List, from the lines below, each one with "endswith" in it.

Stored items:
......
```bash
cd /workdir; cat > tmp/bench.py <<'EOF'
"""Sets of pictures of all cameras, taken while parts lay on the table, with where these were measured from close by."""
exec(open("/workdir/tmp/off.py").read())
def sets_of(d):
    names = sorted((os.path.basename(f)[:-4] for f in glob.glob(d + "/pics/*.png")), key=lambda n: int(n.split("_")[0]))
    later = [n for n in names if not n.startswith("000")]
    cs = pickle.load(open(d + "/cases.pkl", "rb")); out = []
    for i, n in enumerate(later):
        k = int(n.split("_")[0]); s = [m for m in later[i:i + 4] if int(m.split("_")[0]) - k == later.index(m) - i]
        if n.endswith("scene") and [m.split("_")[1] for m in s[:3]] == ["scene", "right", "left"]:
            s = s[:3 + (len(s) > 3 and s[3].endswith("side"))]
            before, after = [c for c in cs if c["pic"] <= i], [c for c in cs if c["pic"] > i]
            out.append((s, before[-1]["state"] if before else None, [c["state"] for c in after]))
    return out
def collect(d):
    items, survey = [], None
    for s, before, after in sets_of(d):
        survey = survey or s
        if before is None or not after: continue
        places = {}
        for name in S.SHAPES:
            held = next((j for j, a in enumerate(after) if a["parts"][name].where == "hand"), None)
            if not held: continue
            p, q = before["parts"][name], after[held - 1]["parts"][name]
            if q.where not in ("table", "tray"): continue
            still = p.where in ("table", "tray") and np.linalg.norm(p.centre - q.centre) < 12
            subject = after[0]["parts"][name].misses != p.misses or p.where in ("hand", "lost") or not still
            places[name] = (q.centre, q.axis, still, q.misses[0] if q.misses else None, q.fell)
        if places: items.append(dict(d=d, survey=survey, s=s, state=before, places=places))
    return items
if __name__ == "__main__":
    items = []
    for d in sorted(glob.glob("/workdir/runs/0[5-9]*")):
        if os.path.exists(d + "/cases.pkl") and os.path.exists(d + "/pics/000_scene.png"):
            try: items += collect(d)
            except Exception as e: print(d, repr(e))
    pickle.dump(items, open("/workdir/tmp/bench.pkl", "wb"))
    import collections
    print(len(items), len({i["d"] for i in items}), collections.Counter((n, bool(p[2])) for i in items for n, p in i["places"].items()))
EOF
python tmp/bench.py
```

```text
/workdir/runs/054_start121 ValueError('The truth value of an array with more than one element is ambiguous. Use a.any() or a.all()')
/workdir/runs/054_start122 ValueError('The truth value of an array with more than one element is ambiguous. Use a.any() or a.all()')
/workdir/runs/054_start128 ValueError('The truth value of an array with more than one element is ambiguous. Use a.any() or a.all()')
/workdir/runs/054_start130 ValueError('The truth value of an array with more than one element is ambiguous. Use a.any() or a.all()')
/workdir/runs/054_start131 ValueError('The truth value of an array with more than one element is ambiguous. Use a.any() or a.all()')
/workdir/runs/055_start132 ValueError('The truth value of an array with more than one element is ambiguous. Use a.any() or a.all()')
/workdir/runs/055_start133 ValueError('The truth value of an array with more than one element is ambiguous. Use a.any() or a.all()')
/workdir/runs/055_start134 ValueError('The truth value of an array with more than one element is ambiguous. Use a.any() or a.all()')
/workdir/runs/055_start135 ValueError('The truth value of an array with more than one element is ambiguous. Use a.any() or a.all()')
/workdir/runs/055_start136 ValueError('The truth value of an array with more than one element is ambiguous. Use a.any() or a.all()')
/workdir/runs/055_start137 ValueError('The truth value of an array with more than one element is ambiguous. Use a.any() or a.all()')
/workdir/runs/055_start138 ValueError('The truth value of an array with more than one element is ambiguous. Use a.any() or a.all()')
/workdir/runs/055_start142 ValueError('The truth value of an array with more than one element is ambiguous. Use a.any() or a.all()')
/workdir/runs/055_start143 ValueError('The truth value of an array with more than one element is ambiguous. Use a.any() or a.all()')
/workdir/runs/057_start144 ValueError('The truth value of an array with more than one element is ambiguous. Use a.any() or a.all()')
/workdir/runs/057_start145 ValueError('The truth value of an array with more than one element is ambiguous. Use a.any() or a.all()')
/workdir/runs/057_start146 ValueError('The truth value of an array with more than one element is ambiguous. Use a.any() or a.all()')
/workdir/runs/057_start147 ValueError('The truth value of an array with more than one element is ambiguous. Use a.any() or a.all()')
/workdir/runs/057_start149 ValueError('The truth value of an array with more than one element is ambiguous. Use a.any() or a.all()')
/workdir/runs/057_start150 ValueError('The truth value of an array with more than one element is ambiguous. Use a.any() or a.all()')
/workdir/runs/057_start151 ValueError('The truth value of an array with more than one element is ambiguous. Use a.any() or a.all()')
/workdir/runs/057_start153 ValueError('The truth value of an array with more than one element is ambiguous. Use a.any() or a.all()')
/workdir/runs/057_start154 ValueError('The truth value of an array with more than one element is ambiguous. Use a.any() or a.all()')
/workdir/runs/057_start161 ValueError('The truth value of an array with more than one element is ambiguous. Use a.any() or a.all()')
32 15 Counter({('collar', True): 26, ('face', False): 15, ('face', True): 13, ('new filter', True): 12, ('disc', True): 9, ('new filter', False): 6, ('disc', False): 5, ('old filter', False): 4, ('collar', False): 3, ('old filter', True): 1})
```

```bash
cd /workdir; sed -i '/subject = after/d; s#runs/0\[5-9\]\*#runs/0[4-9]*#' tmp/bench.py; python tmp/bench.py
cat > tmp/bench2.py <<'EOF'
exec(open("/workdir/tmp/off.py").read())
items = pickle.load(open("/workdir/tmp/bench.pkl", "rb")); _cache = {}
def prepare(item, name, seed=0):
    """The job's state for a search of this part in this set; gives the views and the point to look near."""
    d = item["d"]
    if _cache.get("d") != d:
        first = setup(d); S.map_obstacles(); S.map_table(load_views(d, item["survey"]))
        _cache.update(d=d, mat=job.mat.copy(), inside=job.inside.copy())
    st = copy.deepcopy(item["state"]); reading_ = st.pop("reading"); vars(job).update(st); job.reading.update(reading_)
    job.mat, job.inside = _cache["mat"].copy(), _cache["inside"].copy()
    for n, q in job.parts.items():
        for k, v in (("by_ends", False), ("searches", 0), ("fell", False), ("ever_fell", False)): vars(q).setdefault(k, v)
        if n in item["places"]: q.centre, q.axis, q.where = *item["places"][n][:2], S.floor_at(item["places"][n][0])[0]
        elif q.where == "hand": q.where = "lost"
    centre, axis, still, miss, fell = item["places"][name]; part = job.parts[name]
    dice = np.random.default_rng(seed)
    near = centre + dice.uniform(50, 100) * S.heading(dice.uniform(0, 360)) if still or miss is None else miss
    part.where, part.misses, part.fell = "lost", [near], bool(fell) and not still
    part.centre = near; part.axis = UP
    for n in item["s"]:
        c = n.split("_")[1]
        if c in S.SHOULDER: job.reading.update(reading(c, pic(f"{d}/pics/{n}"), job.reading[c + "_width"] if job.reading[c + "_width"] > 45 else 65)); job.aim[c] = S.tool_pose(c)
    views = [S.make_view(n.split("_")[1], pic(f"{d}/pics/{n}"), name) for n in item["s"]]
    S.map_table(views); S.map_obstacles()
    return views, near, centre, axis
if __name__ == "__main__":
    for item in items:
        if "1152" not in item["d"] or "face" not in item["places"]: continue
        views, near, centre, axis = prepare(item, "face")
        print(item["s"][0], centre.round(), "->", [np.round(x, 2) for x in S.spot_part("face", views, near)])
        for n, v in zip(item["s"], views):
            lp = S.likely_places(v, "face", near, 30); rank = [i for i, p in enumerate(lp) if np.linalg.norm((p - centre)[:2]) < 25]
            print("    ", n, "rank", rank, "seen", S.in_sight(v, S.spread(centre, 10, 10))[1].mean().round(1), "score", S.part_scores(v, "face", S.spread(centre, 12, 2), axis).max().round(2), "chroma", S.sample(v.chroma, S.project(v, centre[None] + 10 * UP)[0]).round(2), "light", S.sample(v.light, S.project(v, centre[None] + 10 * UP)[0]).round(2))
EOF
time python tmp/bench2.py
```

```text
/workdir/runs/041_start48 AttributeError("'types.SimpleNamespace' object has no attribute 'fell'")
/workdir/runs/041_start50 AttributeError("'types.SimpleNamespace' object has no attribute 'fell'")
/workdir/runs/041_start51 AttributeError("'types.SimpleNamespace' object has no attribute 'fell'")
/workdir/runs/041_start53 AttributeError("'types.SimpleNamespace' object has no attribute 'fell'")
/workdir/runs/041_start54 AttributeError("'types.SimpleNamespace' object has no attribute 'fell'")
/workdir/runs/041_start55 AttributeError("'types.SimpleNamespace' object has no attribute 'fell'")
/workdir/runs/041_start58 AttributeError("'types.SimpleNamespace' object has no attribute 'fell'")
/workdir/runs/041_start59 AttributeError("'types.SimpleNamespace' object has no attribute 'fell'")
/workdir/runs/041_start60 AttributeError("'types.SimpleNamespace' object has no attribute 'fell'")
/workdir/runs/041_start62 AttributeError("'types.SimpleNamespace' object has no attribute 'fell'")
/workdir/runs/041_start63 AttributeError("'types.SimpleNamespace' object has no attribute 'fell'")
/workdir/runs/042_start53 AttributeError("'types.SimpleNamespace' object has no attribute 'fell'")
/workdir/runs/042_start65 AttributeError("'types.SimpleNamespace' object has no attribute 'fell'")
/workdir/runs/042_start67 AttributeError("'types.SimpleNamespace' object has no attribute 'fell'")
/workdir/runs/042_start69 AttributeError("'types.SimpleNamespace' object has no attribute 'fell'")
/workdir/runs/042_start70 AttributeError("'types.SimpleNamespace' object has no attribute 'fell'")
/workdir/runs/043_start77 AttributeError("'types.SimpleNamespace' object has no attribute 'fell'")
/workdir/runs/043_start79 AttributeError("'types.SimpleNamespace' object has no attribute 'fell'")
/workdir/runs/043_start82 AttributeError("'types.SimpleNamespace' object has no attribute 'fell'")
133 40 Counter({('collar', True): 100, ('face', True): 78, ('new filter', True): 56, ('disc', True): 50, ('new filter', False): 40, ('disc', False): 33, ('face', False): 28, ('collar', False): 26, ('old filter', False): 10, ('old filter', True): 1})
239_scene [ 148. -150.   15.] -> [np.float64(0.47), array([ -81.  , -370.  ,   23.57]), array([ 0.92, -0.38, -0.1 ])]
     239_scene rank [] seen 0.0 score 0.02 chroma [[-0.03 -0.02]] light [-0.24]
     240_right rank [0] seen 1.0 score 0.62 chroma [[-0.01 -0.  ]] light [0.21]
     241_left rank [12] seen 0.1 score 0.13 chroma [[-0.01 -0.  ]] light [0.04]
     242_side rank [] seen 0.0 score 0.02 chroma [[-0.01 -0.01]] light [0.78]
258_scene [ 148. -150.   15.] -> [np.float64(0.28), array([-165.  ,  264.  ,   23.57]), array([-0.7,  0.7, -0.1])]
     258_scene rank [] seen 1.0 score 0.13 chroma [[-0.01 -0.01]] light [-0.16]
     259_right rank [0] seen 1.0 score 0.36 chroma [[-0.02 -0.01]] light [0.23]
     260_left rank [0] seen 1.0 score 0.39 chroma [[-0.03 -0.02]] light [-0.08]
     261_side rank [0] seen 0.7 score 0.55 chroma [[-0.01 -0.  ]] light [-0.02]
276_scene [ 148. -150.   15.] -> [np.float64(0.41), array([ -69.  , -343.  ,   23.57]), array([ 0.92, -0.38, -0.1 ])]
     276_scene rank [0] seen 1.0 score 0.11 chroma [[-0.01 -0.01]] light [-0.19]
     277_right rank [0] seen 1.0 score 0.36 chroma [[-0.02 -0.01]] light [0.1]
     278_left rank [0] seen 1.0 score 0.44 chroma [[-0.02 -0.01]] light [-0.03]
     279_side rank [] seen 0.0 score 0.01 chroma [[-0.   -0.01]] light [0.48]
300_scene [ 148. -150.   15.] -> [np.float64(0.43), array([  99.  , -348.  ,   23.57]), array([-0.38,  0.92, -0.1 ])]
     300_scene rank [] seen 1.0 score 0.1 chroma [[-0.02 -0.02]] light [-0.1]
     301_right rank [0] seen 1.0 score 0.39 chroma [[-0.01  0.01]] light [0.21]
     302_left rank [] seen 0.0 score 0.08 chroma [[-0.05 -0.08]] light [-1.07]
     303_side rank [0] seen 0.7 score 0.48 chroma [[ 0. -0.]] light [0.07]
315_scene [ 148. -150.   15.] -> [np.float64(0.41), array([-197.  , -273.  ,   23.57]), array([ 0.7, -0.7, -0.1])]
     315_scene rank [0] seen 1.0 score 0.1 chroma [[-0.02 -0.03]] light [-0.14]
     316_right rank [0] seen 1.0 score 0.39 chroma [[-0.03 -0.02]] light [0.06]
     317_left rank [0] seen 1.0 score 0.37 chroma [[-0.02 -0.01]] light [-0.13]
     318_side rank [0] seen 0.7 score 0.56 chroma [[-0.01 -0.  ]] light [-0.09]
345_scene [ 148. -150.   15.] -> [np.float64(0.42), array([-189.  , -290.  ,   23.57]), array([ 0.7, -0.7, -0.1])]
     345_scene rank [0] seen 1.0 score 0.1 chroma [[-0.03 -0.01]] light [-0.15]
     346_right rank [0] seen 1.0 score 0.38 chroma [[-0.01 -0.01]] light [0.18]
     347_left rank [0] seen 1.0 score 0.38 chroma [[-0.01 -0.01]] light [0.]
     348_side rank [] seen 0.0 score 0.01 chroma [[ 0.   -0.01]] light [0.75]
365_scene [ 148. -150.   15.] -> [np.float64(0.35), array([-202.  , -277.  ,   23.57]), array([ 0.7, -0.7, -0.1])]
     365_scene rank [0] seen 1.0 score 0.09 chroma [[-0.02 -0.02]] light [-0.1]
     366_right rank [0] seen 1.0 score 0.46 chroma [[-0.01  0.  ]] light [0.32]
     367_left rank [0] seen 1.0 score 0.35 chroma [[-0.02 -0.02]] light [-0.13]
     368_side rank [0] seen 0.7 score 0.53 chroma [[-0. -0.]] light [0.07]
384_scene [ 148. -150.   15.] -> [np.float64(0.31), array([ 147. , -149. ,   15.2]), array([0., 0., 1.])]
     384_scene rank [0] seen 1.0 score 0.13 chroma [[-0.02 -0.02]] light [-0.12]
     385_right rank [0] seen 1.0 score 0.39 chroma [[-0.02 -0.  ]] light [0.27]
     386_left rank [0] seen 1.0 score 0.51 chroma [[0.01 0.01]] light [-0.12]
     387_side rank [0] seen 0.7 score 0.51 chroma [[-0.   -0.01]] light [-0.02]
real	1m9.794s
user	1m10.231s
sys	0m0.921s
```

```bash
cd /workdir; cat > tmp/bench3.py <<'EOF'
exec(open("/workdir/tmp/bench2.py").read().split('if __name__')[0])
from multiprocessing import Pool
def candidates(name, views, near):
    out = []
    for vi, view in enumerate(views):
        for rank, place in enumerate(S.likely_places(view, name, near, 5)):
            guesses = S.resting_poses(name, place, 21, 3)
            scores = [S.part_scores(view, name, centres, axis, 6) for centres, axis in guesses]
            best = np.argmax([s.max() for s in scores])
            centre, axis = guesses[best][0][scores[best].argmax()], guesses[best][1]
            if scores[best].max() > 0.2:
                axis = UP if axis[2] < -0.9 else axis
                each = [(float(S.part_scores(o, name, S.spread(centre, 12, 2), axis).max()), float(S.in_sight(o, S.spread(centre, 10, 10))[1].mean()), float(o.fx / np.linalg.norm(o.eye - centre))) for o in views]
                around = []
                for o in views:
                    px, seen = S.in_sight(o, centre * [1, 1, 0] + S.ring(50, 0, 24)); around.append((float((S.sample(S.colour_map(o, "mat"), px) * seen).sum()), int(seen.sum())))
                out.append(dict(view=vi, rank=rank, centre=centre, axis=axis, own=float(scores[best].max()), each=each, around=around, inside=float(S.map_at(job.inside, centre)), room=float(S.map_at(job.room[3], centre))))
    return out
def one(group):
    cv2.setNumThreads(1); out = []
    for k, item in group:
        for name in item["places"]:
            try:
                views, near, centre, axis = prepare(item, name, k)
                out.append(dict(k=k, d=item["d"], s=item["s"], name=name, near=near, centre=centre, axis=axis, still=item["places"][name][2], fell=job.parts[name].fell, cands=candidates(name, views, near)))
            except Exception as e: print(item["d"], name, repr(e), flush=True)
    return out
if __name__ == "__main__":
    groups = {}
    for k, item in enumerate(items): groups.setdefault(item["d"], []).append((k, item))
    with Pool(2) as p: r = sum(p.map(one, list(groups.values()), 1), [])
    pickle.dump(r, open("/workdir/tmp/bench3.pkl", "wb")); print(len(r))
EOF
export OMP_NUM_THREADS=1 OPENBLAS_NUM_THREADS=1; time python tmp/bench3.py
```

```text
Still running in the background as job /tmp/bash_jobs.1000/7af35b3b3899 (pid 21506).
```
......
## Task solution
        if n.endswith("scene") and [m.split("_")[1] for m in s[:3]] == ["scene", "right", "left"]:
            s = s[:3 + (len(s) > 3 and s[3].endswith("side"))]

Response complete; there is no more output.